My husband is almost 8 years my senior and I still remember when his friends (and especially girlfriends) turned 35. They had plenty of kids (well, like 98% of them but remember this is Belgium and baby making is one of the preferred activities of the locals), a mortgage, crow’s feet around their eyes and started talking mammography and other cancer screenings. No need to say I considered them the oldest persons on Earth.

According to WHO datas the average life expectancy for a European woman is a little over 80 years (85 in Italy, 83 in Belgium. I guess olive oil and sun exposure give one that little final advantage) so mathematical middle age would be still 5-7 years ahead. Given though my ignorance of my personal life expectancy plus the fact that I am surrounded by a growing number of mentally aging individuals, I guess I can declare my middle age season open. And make a list, something I always do when turning a chapter.

Things I know now that I am 35:

1. Nothing in life is perpetual. Bad times, good times, they just keep alternating. Even the most tiresome phase will at some point end.

2. Troubled people don’t look charming anymore. They look like sociopaths and instead of pitying them, you start avoiding them.

3. Red hair, trilby hats, derby shoes and skinny jeans don’t look good on me. So I can finally stop wasting time and money on passing trends that don’t suit my figure.

4.Your body will start to rebel against prolonged sloppiness. Sunscreen, make-up remover, dental floss and sleep are not accessories anymore. They are your assets. And I can’t go out and drink alcohol for longer than 4 nights in a row. After that, it’s detox or collapse. 

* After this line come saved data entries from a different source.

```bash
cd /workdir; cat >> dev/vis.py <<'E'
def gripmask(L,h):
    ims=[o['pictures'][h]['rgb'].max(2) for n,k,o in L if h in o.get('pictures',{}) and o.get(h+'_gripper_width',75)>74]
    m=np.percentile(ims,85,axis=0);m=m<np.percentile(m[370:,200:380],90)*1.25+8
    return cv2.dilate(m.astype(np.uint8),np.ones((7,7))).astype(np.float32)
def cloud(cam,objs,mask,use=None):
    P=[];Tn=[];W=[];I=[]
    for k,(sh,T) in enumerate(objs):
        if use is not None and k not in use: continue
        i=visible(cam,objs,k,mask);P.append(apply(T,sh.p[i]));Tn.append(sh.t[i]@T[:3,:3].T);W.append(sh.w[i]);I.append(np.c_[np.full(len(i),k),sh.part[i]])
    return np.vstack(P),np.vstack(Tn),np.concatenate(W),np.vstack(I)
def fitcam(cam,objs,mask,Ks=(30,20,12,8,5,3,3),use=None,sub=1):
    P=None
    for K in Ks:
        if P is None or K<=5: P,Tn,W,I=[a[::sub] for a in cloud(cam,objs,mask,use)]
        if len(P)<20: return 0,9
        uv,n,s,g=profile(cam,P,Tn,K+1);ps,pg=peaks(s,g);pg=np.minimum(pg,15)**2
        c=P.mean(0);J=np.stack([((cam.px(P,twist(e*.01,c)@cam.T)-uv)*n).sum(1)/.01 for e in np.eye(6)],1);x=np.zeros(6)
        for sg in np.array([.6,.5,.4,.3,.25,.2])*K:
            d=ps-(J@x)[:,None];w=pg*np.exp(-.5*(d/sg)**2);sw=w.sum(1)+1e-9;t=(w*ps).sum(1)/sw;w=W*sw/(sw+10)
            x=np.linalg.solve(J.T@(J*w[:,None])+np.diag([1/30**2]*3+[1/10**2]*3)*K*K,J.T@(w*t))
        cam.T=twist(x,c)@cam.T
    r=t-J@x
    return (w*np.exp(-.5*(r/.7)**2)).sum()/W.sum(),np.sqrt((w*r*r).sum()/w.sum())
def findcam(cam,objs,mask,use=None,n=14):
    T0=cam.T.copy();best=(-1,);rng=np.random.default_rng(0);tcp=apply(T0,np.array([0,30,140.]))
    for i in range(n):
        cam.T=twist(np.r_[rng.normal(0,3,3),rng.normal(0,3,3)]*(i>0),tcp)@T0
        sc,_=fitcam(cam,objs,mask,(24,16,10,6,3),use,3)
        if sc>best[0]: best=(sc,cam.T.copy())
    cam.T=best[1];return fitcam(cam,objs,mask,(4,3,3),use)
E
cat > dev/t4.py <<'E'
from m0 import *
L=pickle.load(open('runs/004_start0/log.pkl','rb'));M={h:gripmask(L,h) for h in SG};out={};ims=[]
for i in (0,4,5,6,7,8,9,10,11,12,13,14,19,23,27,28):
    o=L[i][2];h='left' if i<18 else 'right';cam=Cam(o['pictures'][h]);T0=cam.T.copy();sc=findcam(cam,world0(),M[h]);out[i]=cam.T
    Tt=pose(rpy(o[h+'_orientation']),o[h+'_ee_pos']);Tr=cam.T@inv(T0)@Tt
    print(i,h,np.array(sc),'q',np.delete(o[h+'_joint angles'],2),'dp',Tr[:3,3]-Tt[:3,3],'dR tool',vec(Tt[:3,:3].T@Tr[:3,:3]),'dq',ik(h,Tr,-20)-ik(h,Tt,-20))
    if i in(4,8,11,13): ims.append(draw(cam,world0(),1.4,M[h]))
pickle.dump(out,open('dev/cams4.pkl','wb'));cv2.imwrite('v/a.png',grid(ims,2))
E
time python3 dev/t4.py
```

5.You can’t please everybody. No matter how hard you try, someone is going to dislike what you say, do or write. 

6.You enter a phase where unpleasant stuff happens and that “stuff” is your adult life. I lived a relatively peaceful existence till a couple of years ago when disaster sort of strucked my house. Every week seemed to bring its own charge of bad news, failed plans and unforeseen difficulties. I spent hours with a friend who was encountering the same problems, wondering if bad luck did actually exist and in that case, if and where we caught it. I now realize those set backs and obstacles are just what adult life is made of and they suddenly come to light because for the first time you are fully responsible of what’s going on.

7.When you reach middle age, some people start to act like it. Young people are all young in the same way. On the contrary, middle-aged people live their time in dozens of different ways. Some decide to become directly old, and you see the string of pearls and the pastel little twin-set suddenly making its appearance on an ex-biker girl or a sudden interest for ancient art fairs and real estate. Some others desperately seek the lost youth and sport around new tattoos, impossible miniskirts and hooded sweatshirts at night. Some stay somewhere in the middle, trying not to look too young while they wait to become old.

8. You start wishing you could go back for a day to your 20s with that body and this, 30-something mindset. Oh, you would have so much more fun!

9.Time is not on your side, so you appreciate every moment. As you grow up and your life fills up with schedules and obligations you feel you are not master of your personal time anymore. You can’t keep in contact with all of your friends, you can’t run with your dog as much as you’d like to, you won’t be able to share precious moments with everyone. So, every time you do you are really happy.

10. Everything does not end at 35. One of the reasons I’ve always dreaded the mid-30s is that I was brought up with the idea that you have to peak before middle age, otherwise you’re done. Luckily that’s not true anymore and there’s plenty of things you can achieve later on.

What did you learn so far about getting old?